Все это совместилось в этом вот замечательном Нюрнберге, городе Ганса Сакса и Альбрехта Дюрера, где все экскурсоводы также показывают дом, в котором проживал некто Рем, создатель штурмовых отрядов СА, гомосексуалист...

Нас заклинала опытом Нюрнберга, говорила о нем Петра Келли, невысокая, энергичная немка, молодая еще - сорока нет. Она стала одним из самых заметных западноевропейских политиков восьмидесятых годов, одним из видных борцов против милитаризма. Возглавив вместе с бывшим бундесверовским генералом Бастианом так называемую «партию зеленых», которая объединила в своих рядах множество граждан ФРГ, отвергнутых «истэблишментом», Петра Келли постоянно ведет очень горячке, хоть подчас сумбурные, битвы по множеству поводов - начиная от прав женщин и до вопросов охраны окружающей среды в случае возможной ракетно-ядерной катастрофы. Популярна она чрезвычайно: все время вокруг Келли толпятся униженные и оскорбленные, и для каждого она находит слово, многим берется помочь - и помогает, судя по всему. Забегая вперед, расскажу, что однажды мы с Петрой Келли остановили такси прямо на улице, она назвала адрес, и таксист, включив счетчик, безмолвно повез нас, куда было сказано. Когда приехали, водитель зажег свет в салоне, обернулся и вдруг узнал Келли - и отказался брать деньги за проезд. «Что вы, что вы, - сказал водитель, - вы же столько добра людям делаете...» Келли очень гордилась этим случаем и несколько раз мне о нем напоминала: вот, мол, видите, поступок неспровоцированный, искренний - может быть, он и к вам имел отношение, мы ведь вместе потянулись за кошельками. Но она знала, что таксист среагировал именно на нее; в Нюрнберге многие искренне учатся ценить добротворчество...

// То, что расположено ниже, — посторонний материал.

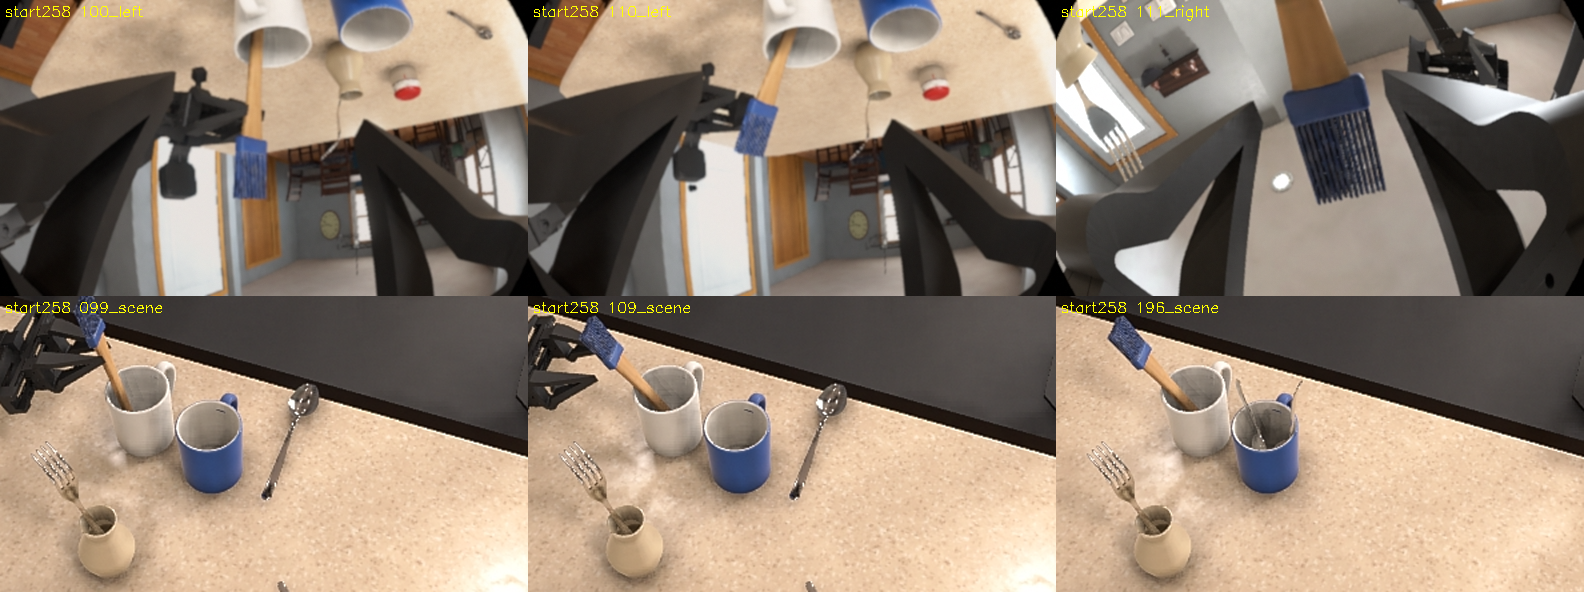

Сложно это - умение творить добро, умение осмысливать, оценивать, разделять добро и зло, содеянное другими людьми. До чего же важно - постоянно помнить о конечном смысле собственных и чужих поступков; не оправдываться этим смыслом, а руководствоваться им...

Кто я сейчас в устремлении этом? Писатель, журналист, просто задумавшийся человек, идущий по чужестранному городу? Не знаю; но если даже взять названные занятия как главные составляющие моей роли в том, что здесь пишут, - они, составляющие эти, должны быть равноправны. Это - прежде всего.

Мне всегда было странно, что у большинства писателей - даже самых необразованных - какой-то необъяснимый комплекс превосходства перед журналистами. У большинства журналистов - даже самых одаренных - какой-то комплекс неполноценности перед писателями. Убейте меня - ничего не могу в этом понять. Возможно, здесь что-то от инстиктивно почтительного отношения к вечности; считается, что писатель пребывает в лучшем контакте с потомками, чем журналист.